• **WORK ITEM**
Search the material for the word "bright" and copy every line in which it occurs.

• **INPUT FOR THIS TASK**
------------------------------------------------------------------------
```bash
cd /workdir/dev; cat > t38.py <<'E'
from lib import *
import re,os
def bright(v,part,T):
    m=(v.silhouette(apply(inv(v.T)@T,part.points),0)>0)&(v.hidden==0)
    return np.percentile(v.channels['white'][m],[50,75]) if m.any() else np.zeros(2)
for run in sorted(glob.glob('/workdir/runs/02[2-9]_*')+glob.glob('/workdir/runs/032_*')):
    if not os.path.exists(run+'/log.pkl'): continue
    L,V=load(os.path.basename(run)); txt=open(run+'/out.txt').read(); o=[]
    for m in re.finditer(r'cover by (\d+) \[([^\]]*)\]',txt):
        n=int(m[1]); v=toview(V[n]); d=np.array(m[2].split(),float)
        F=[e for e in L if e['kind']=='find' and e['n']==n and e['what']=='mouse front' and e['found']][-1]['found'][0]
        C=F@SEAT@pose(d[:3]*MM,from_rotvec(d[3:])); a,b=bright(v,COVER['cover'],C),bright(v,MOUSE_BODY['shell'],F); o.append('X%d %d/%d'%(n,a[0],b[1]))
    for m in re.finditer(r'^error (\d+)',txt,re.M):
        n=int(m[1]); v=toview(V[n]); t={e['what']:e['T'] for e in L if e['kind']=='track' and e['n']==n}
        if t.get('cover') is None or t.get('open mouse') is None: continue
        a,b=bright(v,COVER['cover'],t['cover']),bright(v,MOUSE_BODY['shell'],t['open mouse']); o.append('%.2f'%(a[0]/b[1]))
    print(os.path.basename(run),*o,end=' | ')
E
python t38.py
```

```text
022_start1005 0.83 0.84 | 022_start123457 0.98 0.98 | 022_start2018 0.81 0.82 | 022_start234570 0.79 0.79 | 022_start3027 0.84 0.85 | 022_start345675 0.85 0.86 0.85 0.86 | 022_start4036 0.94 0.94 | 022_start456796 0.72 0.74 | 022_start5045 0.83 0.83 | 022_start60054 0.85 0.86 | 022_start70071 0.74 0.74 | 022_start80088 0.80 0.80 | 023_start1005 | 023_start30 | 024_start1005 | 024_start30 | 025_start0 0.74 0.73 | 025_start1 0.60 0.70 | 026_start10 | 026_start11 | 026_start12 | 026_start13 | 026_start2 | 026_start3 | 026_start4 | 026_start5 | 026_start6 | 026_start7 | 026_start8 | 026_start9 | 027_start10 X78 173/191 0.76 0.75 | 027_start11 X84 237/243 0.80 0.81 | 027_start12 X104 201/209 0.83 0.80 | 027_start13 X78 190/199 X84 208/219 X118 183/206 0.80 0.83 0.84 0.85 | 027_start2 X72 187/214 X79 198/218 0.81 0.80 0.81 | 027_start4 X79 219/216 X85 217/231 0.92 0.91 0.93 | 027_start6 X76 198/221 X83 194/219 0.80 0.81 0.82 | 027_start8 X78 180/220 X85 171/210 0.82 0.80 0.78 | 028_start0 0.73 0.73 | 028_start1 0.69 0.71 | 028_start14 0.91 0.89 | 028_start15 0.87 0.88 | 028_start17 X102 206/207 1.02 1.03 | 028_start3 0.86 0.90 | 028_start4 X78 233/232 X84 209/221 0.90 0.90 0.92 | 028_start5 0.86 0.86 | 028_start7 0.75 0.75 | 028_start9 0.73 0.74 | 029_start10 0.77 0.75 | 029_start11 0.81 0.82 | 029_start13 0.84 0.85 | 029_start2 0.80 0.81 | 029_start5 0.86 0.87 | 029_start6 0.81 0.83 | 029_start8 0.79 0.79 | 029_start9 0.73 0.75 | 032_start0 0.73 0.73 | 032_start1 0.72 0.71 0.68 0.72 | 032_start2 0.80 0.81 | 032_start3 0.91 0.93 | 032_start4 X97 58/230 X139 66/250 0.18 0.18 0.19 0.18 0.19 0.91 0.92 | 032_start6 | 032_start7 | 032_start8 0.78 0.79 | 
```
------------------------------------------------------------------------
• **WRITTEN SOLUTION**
def bright(v,part,T):
        C=F@SEAT@pose(d[:3]*MM,from_rotvec(d[3:])); a,b=bright(v,COVER['cover'],C),bright(v,MOUSE_BODY['shell'],F); o.append('X%d %d/%d'%(n,a[0],b[1]))
        a,b=bright(v,COVER['cover'],t['cover']),bright(v,MOUSE_BODY['shell'],t['open mouse']); o.append('%.2f'%(a[0]/b[1]))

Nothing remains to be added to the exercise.